31 de mar de 2011

Interior da Cafeeira Santa Luzia - 1960

As cenas mostram o dia a dia da Cafeeira Santa Luzia de propriedade de um dos homens mais polêmicos da história de Maringá, Américo Dias Ferraz.

Vemos o "saqueiro" de café em côco atuando nas bicas da máquina:

Na sequência, um classificador de café preparando os grãos já torrados para a degustação e qualificação:

O leitor anônimo dá a contribuição - (...) a primeira máquina destinava-se ao benefício do café em côco (ainda existem essas maquinas e em funcionamento), com seus tipos saindo através das "bicas". Esse "saqueiro" (assim eram chamados) colocava os sacos em cada uma das "bicas" e acompanhava seu enchimento para depois serem pesados. O Peso de cada um deveria ser de sessenta quilos. Já a máquina vista na segunda foto realmente mostra torradores (elétricos). Eram para análises. O café tinha um ponto de torrefação ao qual, depois, era acrescentado água quase fervendo para que um conhecedor de "bebida", na base da colher, pudesse fazer a análise do tipo proporcionado pelo lóte examinado.

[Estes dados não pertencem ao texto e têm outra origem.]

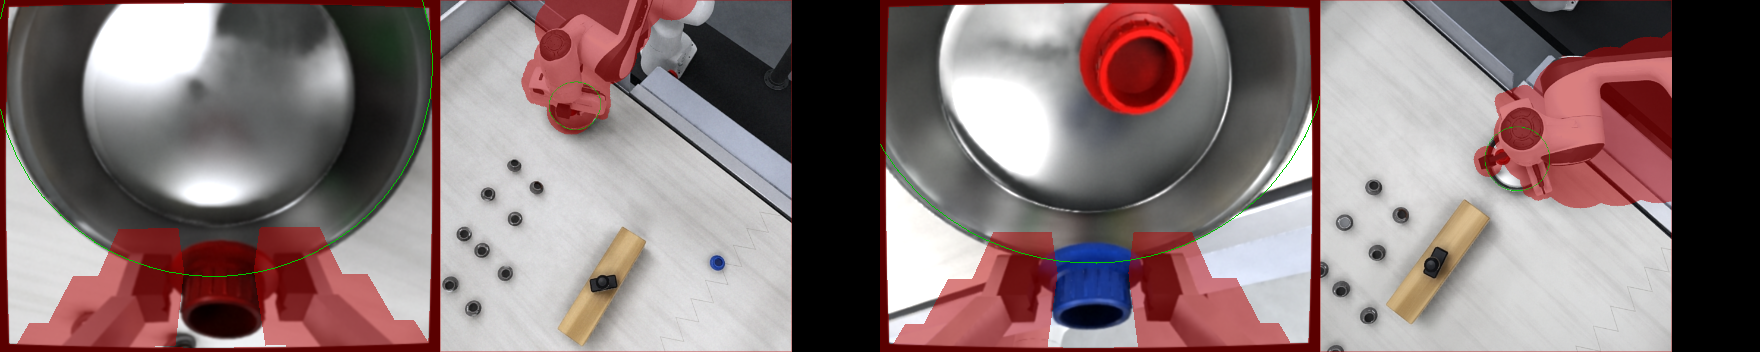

O resultado podia dar "café mole", "café duro" ou café riado. Tinha outros tipos. Algumas cafeeiras até embalavam e vendiam esse café, Mas, como não era inteiramente torrado (ficava só amarronzado) como conhecemos hoje, não servia para ser comercializado. Maringá tinha boas torrefações de café. a do Zé Café era uma delas. Também a do "Arlindo" era bem conhecida, ao lado das demais. Cheguei a fazer esse trabalho. Era muito dificil e sempre queimava a lingua. Um coisa terrível!!!

Fonte: Acervo do IBGE / Fotos de Tibor Jablonsky / Acervo Maringá Histórica.

5 comentários:

  1. Em nossa visita ao Museu do Café em Santos, podemos ver de perto essa máquina e algumas outras que fizeram parte dessa história.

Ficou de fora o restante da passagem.